Specialized Coverage for Gig Deliverers
With newspaper and shopping news deliverers explicitly excluded from Colorado's state-mandated workers' compensation and Paid Family and Medical Leave Insurance (FAMLI) programs, a clear market gap emerges for private insurance providers. This creates an opportunity for insurance carriers, brokers, and entrepreneurial agents to develop and market specialized personal accident, short-term disability, and health insurance supplements tailored to this specific cohort of independent contractors. These new products would address a critical need for a safety net among deliverers who now bear full responsibility for on-the-job injuries or the need for family/medical leave. Developing and launching these offerings ahead of the bill's likely August 2026 effective date is crucial for market penetration.
- Target market consists of independent contractors delivering printed news or shopping news who will no longer have access to state workers' comp or FAMLI benefits.

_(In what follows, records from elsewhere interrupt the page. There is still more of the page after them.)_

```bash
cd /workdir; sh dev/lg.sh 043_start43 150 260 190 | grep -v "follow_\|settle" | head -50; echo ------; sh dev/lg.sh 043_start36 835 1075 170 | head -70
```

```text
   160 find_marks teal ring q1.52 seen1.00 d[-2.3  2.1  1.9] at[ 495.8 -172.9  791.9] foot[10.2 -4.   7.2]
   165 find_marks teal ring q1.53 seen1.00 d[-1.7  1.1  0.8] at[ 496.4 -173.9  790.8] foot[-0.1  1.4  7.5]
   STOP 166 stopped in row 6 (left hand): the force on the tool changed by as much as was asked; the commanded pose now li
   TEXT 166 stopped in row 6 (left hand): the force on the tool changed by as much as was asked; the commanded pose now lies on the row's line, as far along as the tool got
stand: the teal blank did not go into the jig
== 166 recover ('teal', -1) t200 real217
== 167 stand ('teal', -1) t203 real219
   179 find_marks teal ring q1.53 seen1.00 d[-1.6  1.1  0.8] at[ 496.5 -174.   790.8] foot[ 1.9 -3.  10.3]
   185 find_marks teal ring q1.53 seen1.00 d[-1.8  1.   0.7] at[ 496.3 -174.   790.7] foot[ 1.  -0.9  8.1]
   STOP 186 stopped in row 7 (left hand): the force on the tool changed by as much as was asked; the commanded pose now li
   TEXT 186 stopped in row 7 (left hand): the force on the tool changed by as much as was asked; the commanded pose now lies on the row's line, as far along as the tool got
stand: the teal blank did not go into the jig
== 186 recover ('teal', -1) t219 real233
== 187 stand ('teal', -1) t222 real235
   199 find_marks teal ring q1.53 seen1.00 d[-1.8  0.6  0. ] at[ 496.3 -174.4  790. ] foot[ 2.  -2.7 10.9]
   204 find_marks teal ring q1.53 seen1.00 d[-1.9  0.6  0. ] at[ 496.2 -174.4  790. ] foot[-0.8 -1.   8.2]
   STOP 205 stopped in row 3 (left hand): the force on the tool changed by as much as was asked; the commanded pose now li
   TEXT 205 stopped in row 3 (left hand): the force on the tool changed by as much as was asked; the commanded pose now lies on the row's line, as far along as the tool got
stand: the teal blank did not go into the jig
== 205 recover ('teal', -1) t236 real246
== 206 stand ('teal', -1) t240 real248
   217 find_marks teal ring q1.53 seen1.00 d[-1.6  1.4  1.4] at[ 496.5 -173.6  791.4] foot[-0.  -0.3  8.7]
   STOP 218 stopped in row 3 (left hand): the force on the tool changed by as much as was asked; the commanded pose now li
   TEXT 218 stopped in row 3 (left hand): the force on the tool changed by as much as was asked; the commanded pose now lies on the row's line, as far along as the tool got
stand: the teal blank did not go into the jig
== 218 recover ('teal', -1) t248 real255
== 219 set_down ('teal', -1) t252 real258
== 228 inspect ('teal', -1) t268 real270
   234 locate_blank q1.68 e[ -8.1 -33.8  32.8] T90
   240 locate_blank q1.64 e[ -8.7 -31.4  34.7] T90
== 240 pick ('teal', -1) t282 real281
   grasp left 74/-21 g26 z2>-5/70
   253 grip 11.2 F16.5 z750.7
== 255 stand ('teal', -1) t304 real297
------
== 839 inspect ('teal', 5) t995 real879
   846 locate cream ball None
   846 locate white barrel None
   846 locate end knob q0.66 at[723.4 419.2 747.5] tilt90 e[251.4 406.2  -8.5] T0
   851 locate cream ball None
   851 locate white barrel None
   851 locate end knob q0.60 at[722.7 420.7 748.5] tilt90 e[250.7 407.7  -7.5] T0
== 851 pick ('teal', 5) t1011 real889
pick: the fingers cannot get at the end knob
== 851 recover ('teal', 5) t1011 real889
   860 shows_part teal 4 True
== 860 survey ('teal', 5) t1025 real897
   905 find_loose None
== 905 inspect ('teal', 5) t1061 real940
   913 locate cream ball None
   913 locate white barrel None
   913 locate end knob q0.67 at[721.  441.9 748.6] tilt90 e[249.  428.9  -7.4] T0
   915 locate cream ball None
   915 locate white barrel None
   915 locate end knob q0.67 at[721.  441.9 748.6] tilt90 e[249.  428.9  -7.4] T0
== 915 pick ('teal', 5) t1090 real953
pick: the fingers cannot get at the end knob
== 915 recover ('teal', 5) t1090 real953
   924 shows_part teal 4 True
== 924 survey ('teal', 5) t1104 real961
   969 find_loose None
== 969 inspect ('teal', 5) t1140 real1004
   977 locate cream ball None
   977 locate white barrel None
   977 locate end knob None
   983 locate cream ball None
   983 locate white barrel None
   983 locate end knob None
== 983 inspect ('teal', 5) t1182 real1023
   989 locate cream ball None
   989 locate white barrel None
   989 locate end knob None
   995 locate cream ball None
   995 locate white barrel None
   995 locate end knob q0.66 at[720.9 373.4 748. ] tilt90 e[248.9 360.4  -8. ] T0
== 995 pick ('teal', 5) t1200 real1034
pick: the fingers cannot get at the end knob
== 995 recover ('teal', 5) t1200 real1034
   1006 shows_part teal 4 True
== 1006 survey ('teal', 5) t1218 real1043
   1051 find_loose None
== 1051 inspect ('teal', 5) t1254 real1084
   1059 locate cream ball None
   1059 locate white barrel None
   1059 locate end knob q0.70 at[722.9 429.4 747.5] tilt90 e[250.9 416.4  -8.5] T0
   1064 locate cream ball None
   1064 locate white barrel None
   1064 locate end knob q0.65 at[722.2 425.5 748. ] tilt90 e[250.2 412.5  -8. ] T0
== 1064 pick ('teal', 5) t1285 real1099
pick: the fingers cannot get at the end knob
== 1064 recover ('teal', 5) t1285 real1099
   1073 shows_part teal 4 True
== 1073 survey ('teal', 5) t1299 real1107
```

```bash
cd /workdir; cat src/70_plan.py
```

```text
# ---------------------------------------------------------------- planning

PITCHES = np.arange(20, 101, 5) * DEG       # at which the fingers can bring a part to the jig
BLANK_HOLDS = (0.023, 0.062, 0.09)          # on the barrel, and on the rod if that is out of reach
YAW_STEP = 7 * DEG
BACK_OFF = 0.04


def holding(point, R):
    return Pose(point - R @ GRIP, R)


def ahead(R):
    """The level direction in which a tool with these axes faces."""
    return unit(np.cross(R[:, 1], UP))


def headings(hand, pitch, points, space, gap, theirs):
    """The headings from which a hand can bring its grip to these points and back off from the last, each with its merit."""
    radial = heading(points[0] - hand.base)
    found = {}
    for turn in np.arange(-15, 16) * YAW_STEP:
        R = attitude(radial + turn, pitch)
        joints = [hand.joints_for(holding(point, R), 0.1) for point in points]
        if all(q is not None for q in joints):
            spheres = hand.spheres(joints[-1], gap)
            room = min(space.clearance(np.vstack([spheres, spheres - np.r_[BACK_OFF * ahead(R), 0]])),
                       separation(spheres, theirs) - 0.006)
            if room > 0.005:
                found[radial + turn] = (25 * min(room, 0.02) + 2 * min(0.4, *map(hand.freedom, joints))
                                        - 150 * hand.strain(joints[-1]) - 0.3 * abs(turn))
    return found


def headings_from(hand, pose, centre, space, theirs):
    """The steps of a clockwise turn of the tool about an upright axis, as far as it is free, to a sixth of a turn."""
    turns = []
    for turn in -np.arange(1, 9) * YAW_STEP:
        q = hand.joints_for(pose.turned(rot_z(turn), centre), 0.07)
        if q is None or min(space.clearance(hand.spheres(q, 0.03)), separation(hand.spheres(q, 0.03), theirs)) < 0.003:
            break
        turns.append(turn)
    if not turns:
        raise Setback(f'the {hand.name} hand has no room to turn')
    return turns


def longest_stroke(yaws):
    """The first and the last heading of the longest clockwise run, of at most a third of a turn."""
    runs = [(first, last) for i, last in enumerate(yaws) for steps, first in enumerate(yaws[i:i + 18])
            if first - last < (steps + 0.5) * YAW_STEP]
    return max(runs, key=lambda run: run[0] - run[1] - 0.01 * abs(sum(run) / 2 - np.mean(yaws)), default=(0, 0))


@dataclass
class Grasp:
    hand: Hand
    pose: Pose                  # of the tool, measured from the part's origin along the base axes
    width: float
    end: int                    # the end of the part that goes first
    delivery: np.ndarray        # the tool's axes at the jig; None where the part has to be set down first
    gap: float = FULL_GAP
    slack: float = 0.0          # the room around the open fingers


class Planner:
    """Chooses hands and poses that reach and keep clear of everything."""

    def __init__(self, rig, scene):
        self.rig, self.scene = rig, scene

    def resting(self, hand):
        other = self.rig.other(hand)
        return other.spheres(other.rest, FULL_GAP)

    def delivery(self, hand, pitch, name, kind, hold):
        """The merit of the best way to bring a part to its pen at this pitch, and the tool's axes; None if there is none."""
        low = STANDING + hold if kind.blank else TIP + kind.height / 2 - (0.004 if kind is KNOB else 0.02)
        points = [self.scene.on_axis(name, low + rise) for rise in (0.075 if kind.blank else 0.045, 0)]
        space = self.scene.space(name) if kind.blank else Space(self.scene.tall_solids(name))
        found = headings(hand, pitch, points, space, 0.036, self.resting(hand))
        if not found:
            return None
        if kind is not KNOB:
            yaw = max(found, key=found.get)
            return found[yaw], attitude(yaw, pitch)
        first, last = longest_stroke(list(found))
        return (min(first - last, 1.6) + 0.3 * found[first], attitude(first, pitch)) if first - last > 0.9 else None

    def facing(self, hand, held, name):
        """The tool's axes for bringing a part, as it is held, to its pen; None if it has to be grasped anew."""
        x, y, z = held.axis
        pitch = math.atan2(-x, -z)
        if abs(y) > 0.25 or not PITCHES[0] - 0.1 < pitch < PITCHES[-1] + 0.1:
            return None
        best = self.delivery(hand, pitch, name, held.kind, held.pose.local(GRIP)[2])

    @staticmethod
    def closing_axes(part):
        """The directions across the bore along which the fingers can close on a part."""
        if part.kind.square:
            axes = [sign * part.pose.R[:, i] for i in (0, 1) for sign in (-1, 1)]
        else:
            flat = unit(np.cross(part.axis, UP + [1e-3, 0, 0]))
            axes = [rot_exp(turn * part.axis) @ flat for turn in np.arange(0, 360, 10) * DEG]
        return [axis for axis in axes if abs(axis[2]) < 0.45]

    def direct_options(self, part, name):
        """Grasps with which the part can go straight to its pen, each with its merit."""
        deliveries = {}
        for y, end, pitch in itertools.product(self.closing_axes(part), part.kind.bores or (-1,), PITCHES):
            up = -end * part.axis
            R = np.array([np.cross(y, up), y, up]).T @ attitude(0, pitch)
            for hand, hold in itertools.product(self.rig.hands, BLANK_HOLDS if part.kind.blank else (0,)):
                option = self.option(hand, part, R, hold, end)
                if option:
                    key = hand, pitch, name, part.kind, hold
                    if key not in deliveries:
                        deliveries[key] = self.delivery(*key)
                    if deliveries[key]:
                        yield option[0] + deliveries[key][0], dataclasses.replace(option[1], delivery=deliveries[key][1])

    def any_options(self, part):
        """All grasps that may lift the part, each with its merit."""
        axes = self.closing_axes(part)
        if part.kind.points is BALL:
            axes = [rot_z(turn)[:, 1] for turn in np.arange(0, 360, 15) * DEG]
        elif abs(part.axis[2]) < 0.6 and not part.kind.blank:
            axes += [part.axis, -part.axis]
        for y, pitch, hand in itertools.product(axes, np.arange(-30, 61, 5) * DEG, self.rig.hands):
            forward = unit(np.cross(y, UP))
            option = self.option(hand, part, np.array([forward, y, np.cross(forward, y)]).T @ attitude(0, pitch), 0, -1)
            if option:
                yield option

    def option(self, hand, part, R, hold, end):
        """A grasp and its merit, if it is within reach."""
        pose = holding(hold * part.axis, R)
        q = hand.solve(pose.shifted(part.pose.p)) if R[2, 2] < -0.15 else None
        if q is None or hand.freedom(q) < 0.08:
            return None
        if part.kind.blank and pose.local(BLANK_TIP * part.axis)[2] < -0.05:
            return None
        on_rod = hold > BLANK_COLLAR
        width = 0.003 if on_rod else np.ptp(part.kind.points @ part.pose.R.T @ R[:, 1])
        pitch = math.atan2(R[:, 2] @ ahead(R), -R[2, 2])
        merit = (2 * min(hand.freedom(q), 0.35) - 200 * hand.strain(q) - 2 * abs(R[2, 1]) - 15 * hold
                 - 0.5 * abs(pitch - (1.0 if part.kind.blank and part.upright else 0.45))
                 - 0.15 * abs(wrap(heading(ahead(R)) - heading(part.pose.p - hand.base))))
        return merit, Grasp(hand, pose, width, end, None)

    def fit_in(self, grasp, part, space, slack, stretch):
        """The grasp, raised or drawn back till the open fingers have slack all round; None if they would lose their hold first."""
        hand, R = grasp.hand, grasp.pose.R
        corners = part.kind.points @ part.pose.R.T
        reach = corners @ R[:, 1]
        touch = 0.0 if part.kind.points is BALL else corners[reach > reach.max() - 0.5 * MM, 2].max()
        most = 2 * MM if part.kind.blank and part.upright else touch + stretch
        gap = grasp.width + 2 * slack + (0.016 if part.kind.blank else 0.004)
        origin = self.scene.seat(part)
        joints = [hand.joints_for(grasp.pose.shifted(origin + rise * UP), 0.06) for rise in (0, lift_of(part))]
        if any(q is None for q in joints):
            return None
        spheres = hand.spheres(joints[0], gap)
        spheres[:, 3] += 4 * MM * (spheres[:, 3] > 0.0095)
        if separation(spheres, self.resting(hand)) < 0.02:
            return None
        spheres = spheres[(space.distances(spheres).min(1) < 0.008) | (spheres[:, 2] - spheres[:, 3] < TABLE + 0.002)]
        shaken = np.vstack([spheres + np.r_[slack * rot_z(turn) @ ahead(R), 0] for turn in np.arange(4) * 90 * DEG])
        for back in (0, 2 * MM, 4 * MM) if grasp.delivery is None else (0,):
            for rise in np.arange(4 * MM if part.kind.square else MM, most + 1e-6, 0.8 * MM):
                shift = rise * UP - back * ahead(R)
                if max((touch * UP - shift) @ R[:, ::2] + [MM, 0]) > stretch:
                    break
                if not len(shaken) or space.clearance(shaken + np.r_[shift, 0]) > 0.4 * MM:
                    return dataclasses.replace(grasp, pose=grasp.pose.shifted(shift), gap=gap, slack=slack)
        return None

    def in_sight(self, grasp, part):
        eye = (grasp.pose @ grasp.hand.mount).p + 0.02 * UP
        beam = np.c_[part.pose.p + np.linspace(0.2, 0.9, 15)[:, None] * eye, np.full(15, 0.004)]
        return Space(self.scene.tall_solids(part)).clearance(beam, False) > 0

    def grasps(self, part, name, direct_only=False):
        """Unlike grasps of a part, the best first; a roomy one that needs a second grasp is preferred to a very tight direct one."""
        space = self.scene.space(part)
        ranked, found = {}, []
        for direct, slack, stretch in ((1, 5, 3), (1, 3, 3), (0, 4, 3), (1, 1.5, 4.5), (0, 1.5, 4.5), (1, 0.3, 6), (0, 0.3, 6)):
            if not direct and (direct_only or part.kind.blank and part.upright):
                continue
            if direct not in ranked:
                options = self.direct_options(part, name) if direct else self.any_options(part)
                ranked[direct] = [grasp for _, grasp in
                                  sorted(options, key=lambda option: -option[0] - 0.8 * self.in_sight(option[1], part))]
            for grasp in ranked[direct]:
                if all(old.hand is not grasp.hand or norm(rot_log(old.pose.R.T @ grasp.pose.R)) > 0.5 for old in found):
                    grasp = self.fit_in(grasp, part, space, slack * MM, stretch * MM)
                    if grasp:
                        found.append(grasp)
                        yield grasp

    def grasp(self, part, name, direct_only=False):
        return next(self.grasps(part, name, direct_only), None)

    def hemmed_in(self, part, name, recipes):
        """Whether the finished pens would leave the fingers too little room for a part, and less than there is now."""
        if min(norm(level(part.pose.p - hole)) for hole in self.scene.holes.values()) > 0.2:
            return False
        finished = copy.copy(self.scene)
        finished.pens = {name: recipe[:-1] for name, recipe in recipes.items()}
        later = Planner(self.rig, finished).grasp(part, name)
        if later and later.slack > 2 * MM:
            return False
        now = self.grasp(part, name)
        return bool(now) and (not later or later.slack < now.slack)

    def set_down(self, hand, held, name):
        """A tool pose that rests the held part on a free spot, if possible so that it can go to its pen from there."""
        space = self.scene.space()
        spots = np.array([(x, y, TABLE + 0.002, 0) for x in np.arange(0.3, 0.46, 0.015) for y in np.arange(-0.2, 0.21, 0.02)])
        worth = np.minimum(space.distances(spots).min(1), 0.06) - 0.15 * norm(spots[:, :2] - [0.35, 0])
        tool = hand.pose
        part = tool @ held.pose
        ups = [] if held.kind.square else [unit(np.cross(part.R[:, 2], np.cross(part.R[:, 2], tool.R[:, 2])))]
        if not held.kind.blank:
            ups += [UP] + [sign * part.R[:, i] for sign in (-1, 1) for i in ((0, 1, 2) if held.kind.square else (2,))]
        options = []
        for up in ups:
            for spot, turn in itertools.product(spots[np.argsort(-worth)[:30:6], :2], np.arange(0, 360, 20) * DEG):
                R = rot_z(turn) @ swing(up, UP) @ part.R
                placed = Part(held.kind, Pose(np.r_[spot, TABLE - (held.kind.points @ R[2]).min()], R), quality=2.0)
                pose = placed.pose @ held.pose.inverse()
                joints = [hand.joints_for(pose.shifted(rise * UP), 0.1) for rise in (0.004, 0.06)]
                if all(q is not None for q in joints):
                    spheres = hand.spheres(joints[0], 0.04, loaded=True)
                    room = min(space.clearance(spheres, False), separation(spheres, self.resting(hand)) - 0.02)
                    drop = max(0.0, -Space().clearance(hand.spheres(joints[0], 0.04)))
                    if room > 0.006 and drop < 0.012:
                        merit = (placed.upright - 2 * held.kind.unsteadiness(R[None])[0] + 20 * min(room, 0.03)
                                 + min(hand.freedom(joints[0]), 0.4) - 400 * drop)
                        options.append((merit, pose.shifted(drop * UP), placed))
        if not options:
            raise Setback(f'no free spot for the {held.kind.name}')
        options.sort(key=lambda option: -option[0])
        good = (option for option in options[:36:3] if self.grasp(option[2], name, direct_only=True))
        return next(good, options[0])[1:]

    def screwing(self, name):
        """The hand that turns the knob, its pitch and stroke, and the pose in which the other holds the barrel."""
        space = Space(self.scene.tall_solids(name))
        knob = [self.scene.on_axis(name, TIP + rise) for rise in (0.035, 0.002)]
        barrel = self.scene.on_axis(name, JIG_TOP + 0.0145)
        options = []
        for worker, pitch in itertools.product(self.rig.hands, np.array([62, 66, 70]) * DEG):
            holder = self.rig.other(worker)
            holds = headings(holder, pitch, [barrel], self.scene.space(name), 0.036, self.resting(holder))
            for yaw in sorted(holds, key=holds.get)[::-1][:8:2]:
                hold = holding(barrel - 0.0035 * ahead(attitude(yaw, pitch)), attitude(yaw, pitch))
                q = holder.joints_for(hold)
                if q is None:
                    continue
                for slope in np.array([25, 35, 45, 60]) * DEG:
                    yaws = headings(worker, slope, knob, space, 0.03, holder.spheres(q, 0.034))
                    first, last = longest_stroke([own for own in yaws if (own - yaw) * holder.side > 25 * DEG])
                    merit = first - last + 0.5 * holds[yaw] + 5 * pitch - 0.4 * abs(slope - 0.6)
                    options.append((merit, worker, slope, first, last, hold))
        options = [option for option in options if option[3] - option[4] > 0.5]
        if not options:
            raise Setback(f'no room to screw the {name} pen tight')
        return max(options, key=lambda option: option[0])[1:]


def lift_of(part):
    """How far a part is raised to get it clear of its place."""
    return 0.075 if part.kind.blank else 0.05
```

- Opportunity for new product lines such as individual personal accident policies, short-term disability income protection, or health insurance riders.
- Success depends on understanding the unique risks and financial needs of this gig workforce, and offering competitive, accessible solutions.
Next move: Within the next 30 days, insurance carriers or brokers should conduct market research with local Colorado newspaper publishers and their delivery networks to assess demand for tailored personal accident and short-term disability insurance products designed for independent contractors, aiming to launch offerings ahead of the August 2026 effective date.